Within her skeletal fibers secrets remained secluded forever.
The only one who might have revealed them
was now lying in a world where neither time nor flesh existed.”

– quote from Lee Hansen’s novel in House of Dreams

DIRECTED BY: Robert Berry

FEATURING: Pauline Elliott, Robert Berry, Charlene Bradley, Lance Bird

PLOT: An author writing about a haunted house begins having eerily prophetic nightmares.

COMMENTS: A low-budget horror film made by college students, House of Dreams is, understandably, an amateur effort. It’s also rather impressive for what it manages to accomplish with limited resources and a novice crew. It contains way too many uninteresting scenes of marital bickering, broken up by far too few dream sequences. Reverse the proportion of dream to reality and it would be a satisfyingly weird little chiller along the lines of Carnival of Souls (to which it’s often compared). House of Dreams doesn’t quite succeed in sustaining a spooky atmosphere but, in its best moments, it conjures surreal dreamscapes worthy of ‘s Blood of a Poet.

Lee Hansen (Berry) suffers from writer’s block. As he struggles to complete his latest novel, he begins experiencing disturbing dreams. If that wasn’t bad enough, his wife Elaine, a recovering alcoholic wrestling with her own demons, accuses him of neglecting her. She wants to take a vacation to rekindle their romance but he insists on finishing his book first. What seems like a responsible adult decision backfires on him as the subject of Lee’s book, the “old Winninger place,” takes over his unconscious mind.

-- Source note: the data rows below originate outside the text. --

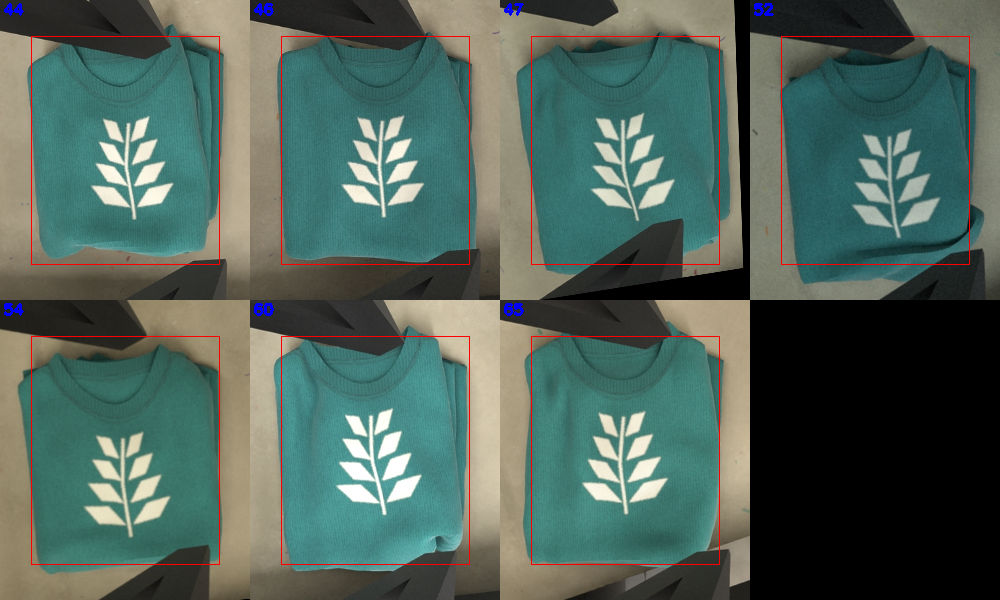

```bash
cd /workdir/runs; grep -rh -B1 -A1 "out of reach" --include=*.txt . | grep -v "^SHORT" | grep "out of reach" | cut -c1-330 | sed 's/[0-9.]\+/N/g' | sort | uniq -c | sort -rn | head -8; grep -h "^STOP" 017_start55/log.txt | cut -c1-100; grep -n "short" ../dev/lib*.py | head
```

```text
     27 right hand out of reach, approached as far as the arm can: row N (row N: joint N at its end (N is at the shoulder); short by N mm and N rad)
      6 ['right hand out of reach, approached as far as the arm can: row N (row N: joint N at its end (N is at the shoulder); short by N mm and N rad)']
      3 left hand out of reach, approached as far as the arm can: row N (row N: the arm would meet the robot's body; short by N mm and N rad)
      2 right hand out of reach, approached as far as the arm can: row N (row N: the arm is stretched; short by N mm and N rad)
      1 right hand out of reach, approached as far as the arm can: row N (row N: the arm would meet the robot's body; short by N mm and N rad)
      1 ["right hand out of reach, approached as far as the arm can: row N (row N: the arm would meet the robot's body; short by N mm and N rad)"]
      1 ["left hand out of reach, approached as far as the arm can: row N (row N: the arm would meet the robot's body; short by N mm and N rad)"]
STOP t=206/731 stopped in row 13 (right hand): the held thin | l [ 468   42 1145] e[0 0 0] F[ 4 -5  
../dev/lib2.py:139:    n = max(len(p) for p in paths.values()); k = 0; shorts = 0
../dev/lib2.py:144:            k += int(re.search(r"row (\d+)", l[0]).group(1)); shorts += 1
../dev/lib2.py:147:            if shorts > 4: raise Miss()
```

Filmed on location in an actual rural Indiana “haunted” house owned by the director’s mother, House of Dreams makes good use of a genuinely creepy setting. Each of Lee’s nightmares begins with him driving to the dilapidated house and slowly approaching it from the front walkway. He reluctantly enters the front door which, of course, opens on its own to welcome him. What happens next varies from dream to dream but, amid the usual ghostly tropes, some startlingly original images appear, each nightmare concluding with a frightening final scene.

Creative use of interior architecture and unusual camera angles add to the mood of unease. With a few simple props and generous use of chiaroscuro lighting, Berry and his cinematographer show how less can be more when it comes to crafting suspenseful horror. The minimalist soundtrack, an original score, also takes a less-is-more approach.1 Occasional metronomic tappings add tension to the scenes of everyday life, and menacing electronic organ strains accompany the dream sequences. A scene in which Elaine suddenly appears in Lee’s study, wearing a ghostly white dress, feels all the more unsettling for taking place in complete silence.

As tragedies begin to befall Lee’s family members, he realizes his dreams foreshadow things to come. Unfortunately, the family drama element of the plot isn’t very compelling. The student actors aren’t quite up to the task, and unnecessarily long conversations are a major weakness in the script. Pauline Elliot isn’t bad as Lee’s wife,  and Berry does his best in the lead (a role intended for a professional actor who ended up declining the part). As director, actor, writer, and editor, Berry demonstrates a solid grounding in the fundamentals of storytelling. Footage of the Winninger place, including shots of the dramatic staircase and the overgrown well, periodically intercuts the domestic moments, illustrating the house’s growing hold over Lee and his relatives. White roses, briefly glimpsed in the opening act, recur throughout, a symbol whose full significance isn’t revealed until the very end.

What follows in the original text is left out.